BRIEF DESCRIPTION OF THE DRAWINGS
[0016] The above and other objects, features and advantages of the
present invention will become more apparent from the following
detailed description made with reference to the accompanying
drawings. In the drawings:
[0017] FIG. 1 is a schematic view showing a Rankine cycle apparatus
according to a first embodiment of the present invention;
[0018] FIGS. 2A to 2D are explanatory views for explaining an
operation of a water pump (a liquid pump) according to the first
embodiment of the present invention;
[0019] FIG. 3 is a schematic view showing a Rankine cycle apparatus
according to a second embodiment of the present invention;
[0020] FIG. 4 is a schematic view showing a Rankine cycle apparatus
according to a third embodiment of the present invention; and
[0021] FIG. 5 is a schematic view showing a Rankine cycle apparatus
according to a fourth embodiment of the present invention.
DETAILED DESCRIPTION OF THE PREFERRED EMBODIMENTS
First Embodiment
[0022] A first embodiment of the present invention will now be
explained with reference to the drawings, wherein FIG. 1 is a
schematic view showing a Rankine cycle apparatus according to a
first embodiment of the present invention.

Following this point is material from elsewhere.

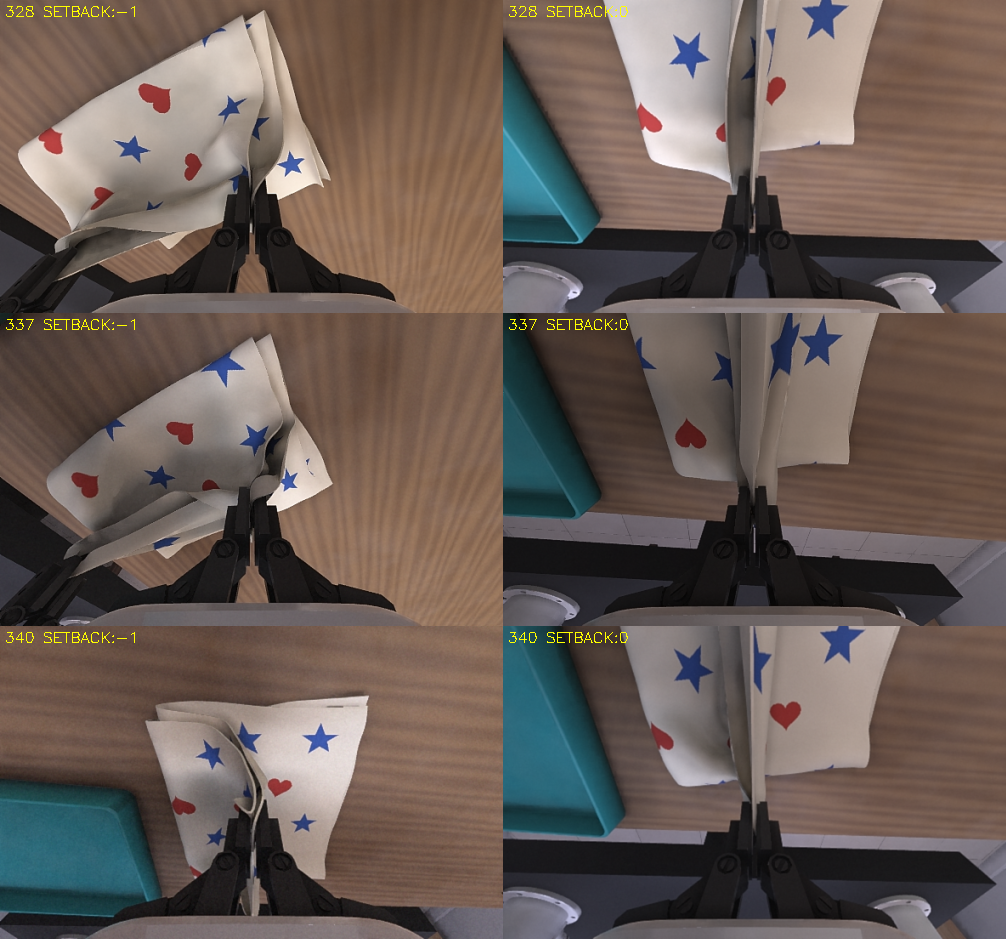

[0023] The Rankine cycle apparatus comprises a boiler 2 for
producing a vapor by heating water as working fluid, a
super-heating device 4 for producing high pressure steam by
super-heating the vaporized working fluid produced at the boiler 2,
a turbine 6 to be driven by the high pressure steam produced by the
super-heating device 4, a water condensing device 8 for cooling
down the steam used at the turbine 6 and liquidizing to the water,
and a liquid pump (a water pump) 10 for sucking the working fluid
(water) liquidized at the water condensing device 8 and for
supplying the water to the boiler 2.
[0024] The water pump 10 is not an electrical pump generally used
in a conventional Rankine cycle apparatus but a fluid pump, to
which the present invention is applied.
[0025] The water pump 10 comprises a fluid vessel 11 into which the
working fluid (water) for the Rankine cycle apparatus is filled and
in which the working fluid can move (or flow), a heating device 12
for heating the working fluid in the fluid vessel 11, and a cooling
device 13 for cooling down steam vaporized by heating the working
fluid at the heating device 12.
[0026] The fluid vessel 11 is made of such material having a high
heat insulating performance (such as stainless steel in this
embodiment, because water is used as the working fluid), for those
portions other than those for the heating device 12 and the cooling
device 13, while those portions for the heating device 12 and the
cooling device 13 are made of such material having higher thermal
conductivity, as cupper or aluminum.
[0027] The fluid vessel 11 has a U-shaped pipe portion comprising a
bending pipe portion 11a and a pair of straight pipe portions 11b
and 11c, which vertically extend from the bending pipe portion 11a,
wherein the bending pipe portion 11a is arranged that it is located
at a lower-most position.
[0028] The heating device 12 and the cooling device 13 are provided
at one (11b) of the straight pipe portions 11b and 11c, in such a
manner that the heating device 12 is located at a vertically higher
position than the cooling device 13. A top end of the straight pipe
portion 11b is closed and an inert gas which does not react on the
working fluid, such as nitrogen, helium etc. is filled in a top end
portion of the straight pipe portion 11b.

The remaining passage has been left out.